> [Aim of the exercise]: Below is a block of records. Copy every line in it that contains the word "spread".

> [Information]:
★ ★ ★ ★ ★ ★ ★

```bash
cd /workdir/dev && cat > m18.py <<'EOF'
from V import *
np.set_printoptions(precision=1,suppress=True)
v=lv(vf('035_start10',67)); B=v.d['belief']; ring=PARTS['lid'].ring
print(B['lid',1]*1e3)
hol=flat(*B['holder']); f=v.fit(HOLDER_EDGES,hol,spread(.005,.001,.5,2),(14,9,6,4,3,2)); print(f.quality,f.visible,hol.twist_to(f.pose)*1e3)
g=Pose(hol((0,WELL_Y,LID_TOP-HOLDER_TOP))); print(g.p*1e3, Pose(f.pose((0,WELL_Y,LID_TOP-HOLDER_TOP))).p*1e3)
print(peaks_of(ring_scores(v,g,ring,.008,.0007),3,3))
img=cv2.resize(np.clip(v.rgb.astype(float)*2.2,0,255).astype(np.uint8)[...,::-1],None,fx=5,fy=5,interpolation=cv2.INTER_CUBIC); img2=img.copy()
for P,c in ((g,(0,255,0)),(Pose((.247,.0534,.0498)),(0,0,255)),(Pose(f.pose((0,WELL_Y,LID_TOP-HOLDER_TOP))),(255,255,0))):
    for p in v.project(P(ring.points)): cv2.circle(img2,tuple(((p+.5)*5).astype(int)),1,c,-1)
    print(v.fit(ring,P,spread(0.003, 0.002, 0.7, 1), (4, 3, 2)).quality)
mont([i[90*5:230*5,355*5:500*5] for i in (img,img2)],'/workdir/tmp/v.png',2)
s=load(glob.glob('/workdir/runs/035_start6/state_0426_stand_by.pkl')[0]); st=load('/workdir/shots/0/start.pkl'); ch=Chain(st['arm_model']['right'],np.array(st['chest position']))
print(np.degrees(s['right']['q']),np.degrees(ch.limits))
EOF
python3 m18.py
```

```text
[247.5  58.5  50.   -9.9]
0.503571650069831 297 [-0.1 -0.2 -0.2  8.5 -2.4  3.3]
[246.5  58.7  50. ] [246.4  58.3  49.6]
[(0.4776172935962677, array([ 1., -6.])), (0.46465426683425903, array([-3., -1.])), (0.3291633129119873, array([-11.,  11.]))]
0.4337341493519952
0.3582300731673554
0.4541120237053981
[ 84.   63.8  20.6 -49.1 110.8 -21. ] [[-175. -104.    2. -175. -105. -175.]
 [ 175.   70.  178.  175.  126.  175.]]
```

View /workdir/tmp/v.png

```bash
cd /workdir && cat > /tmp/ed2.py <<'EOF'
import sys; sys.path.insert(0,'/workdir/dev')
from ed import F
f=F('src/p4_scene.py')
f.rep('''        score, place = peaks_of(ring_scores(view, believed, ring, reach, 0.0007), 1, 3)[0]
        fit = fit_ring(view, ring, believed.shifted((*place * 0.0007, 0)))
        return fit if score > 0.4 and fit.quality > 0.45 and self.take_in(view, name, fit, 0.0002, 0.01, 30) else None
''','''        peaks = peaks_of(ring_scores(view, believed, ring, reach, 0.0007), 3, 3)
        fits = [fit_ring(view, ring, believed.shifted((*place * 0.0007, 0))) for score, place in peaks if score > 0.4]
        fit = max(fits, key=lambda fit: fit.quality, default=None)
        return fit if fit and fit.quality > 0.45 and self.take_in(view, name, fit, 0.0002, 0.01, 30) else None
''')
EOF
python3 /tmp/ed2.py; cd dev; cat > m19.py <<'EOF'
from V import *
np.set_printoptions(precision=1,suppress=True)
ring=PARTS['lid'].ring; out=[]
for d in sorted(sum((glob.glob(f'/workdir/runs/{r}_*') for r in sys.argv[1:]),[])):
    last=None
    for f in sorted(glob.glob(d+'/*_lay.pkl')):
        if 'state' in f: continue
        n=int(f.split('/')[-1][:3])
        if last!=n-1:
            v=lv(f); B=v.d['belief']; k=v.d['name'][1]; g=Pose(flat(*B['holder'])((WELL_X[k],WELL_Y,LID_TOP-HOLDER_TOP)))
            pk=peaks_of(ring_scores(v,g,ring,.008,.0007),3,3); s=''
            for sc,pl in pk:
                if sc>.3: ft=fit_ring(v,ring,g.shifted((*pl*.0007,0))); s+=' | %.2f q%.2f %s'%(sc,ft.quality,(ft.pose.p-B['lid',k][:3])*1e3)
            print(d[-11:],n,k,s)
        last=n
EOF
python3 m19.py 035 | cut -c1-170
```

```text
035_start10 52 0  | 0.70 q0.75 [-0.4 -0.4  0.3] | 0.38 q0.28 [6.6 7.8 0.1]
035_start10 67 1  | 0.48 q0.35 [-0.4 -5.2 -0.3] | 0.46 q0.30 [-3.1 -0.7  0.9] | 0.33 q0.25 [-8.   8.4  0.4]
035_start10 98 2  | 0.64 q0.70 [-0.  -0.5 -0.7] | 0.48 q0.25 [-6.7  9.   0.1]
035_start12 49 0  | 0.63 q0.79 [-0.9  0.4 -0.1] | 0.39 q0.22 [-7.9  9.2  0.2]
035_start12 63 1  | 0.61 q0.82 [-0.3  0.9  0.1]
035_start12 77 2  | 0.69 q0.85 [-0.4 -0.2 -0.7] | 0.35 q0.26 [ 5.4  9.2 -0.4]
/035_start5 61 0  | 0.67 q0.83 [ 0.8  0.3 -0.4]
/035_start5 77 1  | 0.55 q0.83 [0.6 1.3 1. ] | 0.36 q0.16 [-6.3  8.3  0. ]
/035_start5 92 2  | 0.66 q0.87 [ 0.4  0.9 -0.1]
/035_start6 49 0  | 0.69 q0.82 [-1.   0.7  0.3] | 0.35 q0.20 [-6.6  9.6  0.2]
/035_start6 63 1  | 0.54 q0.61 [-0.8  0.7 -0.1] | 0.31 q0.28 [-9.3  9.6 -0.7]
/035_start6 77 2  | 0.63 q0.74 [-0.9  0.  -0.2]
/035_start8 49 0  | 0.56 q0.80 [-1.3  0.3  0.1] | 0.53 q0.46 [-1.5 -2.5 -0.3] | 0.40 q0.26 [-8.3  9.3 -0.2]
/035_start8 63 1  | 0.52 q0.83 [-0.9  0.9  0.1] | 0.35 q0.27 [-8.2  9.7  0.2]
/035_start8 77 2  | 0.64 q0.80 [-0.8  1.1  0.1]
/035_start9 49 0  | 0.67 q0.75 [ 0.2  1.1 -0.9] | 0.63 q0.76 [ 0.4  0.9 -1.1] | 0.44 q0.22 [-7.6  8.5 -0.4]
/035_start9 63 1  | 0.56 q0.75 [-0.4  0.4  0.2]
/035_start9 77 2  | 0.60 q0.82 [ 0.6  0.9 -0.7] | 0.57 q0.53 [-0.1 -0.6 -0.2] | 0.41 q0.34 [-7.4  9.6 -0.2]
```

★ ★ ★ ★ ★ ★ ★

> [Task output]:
hol=flat(*B['holder']); f=v.fit(HOLDER_EDGES,hol,spread(.005,.001,.5,2),(14,9,6,4,3,2)); print(f.quality,f.visible,hol.twist_to(f.pose)*1e3)
    print(v.fit(ring,P,spread(0.003, 0.002, 0.7, 1), (4, 3, 2)).quality)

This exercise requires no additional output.